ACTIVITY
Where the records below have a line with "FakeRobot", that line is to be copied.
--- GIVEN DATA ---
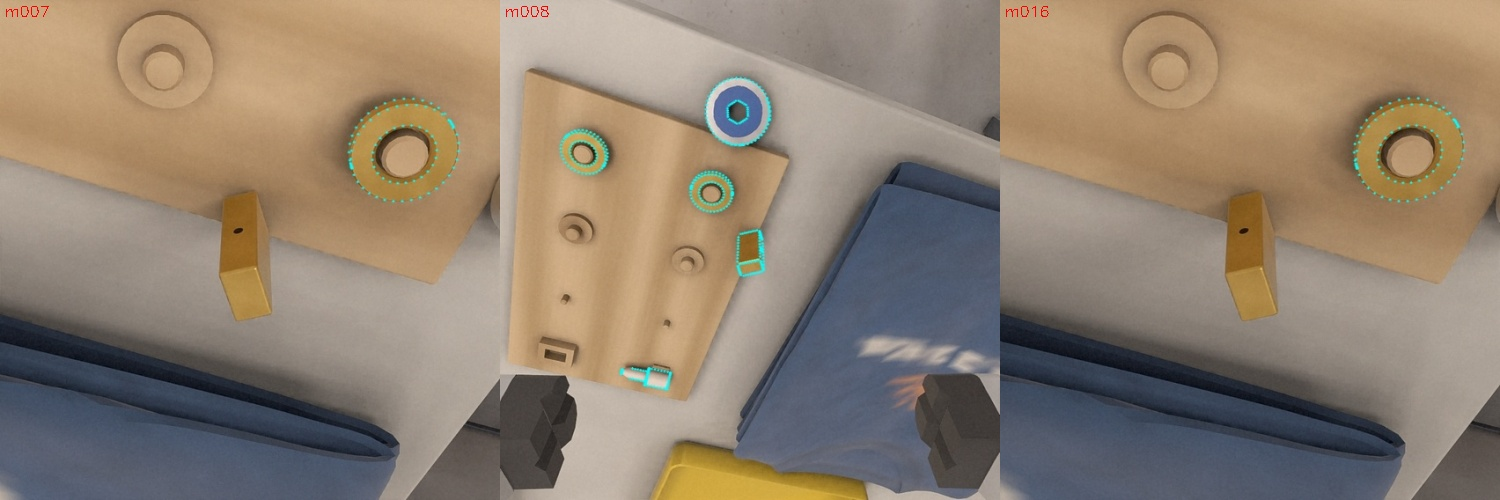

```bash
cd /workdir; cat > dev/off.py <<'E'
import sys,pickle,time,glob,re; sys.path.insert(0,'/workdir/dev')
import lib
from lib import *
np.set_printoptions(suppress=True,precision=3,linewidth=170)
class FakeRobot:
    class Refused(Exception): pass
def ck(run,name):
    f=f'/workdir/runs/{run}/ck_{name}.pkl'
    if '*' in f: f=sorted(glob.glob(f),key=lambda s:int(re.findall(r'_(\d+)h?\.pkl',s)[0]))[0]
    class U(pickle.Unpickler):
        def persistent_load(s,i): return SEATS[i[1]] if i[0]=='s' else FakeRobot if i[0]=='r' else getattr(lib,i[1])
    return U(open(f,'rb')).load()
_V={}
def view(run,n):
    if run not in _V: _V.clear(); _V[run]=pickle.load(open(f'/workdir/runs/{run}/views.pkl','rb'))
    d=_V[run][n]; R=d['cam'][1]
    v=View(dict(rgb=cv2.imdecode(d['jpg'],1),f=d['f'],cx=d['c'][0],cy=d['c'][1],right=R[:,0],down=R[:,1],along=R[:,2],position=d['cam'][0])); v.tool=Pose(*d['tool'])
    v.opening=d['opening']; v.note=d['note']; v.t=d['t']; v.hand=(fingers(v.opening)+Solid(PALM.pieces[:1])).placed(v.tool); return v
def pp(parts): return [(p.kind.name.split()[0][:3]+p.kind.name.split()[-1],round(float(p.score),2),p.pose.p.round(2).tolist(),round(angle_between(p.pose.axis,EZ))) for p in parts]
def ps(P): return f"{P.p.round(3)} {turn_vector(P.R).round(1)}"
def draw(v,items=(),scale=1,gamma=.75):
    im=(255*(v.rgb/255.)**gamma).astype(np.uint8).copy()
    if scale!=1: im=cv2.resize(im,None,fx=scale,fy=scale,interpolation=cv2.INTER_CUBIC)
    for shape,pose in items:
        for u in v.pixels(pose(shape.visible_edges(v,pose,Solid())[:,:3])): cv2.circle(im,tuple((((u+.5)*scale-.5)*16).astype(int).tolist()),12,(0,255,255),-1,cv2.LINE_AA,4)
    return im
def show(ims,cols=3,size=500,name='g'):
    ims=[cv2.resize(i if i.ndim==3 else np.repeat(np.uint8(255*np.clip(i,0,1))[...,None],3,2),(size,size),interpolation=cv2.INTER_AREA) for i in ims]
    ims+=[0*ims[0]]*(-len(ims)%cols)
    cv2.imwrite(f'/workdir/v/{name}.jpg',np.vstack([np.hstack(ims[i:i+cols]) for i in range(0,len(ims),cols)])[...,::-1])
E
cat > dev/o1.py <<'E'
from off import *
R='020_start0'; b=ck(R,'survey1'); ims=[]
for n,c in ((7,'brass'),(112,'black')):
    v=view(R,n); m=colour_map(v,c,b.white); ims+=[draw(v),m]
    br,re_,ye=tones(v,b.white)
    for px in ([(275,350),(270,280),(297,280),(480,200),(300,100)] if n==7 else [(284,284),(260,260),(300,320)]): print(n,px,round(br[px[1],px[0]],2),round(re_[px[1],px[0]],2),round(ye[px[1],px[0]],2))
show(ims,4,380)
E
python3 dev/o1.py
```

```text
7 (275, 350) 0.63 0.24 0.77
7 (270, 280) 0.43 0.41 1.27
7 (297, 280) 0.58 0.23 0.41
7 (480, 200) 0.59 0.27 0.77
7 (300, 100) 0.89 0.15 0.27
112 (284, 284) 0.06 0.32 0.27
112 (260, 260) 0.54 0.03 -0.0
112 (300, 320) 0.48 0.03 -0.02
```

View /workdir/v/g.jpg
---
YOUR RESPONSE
class FakeRobot:
        def persistent_load(s,i): return SEATS[i[1]] if i[0]=='s' else FakeRobot if i[0]=='r' else getattr(lib,i[1])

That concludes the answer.